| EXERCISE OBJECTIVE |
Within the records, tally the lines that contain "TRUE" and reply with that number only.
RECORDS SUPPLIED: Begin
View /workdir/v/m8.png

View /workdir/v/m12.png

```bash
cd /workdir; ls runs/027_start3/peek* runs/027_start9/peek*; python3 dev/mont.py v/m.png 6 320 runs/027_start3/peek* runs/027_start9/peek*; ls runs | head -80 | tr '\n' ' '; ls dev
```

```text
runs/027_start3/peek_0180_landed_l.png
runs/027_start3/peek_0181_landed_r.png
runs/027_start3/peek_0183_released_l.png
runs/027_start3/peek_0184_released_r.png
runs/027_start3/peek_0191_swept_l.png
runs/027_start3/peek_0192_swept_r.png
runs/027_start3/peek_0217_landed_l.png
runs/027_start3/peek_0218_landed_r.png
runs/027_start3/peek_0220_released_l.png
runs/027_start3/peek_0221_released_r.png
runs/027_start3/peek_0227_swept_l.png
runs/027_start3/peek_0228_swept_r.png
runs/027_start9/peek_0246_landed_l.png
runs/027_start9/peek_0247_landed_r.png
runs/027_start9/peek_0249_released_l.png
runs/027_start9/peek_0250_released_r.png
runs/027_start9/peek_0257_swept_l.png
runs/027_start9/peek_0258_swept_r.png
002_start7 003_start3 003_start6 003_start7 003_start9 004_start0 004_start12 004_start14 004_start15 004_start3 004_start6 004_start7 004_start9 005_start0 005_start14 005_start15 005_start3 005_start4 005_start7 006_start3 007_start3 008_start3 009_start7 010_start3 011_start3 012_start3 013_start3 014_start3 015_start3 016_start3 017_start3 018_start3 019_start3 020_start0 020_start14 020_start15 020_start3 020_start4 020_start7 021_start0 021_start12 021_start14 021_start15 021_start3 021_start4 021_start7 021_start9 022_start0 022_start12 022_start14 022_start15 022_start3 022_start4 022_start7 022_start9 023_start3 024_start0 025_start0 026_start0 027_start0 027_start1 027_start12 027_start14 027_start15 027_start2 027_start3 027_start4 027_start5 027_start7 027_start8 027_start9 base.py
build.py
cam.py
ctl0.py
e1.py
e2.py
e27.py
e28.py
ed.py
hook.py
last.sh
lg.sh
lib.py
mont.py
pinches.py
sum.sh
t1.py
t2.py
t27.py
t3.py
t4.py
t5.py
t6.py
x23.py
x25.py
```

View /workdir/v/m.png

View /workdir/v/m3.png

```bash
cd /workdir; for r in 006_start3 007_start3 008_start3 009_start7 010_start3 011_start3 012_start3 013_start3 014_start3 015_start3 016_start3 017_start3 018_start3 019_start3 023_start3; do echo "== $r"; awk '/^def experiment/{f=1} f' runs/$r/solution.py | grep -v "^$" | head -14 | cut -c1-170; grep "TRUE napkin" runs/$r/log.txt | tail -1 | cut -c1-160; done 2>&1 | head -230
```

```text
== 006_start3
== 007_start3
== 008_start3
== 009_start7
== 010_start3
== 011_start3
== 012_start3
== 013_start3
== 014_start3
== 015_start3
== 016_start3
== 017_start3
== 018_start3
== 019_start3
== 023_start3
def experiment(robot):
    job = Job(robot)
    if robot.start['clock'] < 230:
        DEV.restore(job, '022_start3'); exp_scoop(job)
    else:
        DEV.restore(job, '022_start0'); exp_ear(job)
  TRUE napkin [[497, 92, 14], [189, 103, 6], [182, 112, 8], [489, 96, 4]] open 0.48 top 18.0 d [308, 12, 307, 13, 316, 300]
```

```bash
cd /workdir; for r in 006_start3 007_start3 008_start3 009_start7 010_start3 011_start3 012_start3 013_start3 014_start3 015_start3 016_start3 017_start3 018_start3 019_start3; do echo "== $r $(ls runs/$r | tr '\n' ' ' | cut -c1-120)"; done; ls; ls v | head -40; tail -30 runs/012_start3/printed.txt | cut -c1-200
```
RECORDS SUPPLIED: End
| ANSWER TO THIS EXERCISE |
2